Posts tagged ‘symantec’

June 13, 2011

Symantec.Cloud Review

I recently had an opportunity to attend a Symantec Conference (Enterprise 2011). I was mostly attracted by the 45  minute session on Cloud Computing – which was towards the end of the half day conference.

I waited with eager anticipation as I was ignorant of any of Symantec Cloud offerings. Being an ex Veritas File System developer with a long association at Symantec I was naturally curious.

As the hour approached, the presenter went on to unveil a set of Symantec Products offered via SaaS model (mostly concerning with Data Security/Availability – full list here http://www.symantec.com/business/theme.jsp?themeid=symantec-cloud).

I was disappointed, to say the least, at this attempt to pass off SaaS as cloud computing. I was hoping to learn of some cool new storage/compute virtualization story (Symantec and Vware are buddies) tied together with utility computing and security thrown in the mix. Alas, no such thing.

Something did not add up in my own mind after that presentation. I was not sure why I should be disappointed that “SaaS is not the same as Cloud Computing” (A similar debate is going on concerning Apple’s iCloud).

SaaS – Cloud Computing? It is and It isn’t.

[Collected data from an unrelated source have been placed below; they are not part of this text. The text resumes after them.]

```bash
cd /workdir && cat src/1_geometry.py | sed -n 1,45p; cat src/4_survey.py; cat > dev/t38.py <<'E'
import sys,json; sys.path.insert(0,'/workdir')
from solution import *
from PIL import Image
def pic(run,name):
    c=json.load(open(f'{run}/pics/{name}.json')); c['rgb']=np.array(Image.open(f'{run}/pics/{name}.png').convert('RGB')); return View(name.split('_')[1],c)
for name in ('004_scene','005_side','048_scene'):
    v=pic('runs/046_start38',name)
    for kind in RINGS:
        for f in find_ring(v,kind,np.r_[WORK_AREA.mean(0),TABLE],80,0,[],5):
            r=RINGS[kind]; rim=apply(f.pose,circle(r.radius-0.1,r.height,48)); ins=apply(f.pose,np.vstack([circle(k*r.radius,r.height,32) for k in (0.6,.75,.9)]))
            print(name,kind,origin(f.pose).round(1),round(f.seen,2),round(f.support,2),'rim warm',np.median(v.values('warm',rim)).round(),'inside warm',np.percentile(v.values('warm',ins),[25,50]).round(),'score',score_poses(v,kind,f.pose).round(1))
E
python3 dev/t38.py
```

It is difficult to find a precise and widely accepted definition of what cloud computing is and what it isn’t. However, there are some Cloud Computing Guarantees (well, promises) that are generally well accepted. Some of which are –

  1. Availability – promises on service availability (five 9 availability for e.g.)
  2. Scalability  – promises on how well the service scales (horizontally and vertically)
  3. Utility Computing Based Billing – pay as you go
My own thoughts when someone mentions cloud computing is the cloud computing infrastructure – hardware and operating system software sans the (business logic) applications. Similar to Google App Engine, Amazon EC2, Microsoft’s Azure.
Applications written to run on such infrastructure are expected to exhibit availability and scalability properties.
It is interesting to note that Symantec promises 100% service availability and a guaranteed latency (from which you can draw inferences about the scalability). I suppose from a service consumer’s point of view this is all that matters.
It is anybody’s guess as to what kind of infrastructure powers Symantec.Cloud and consumers should not be unduly concerned. They should instead focus on the service availability and response times which are very very good indeed.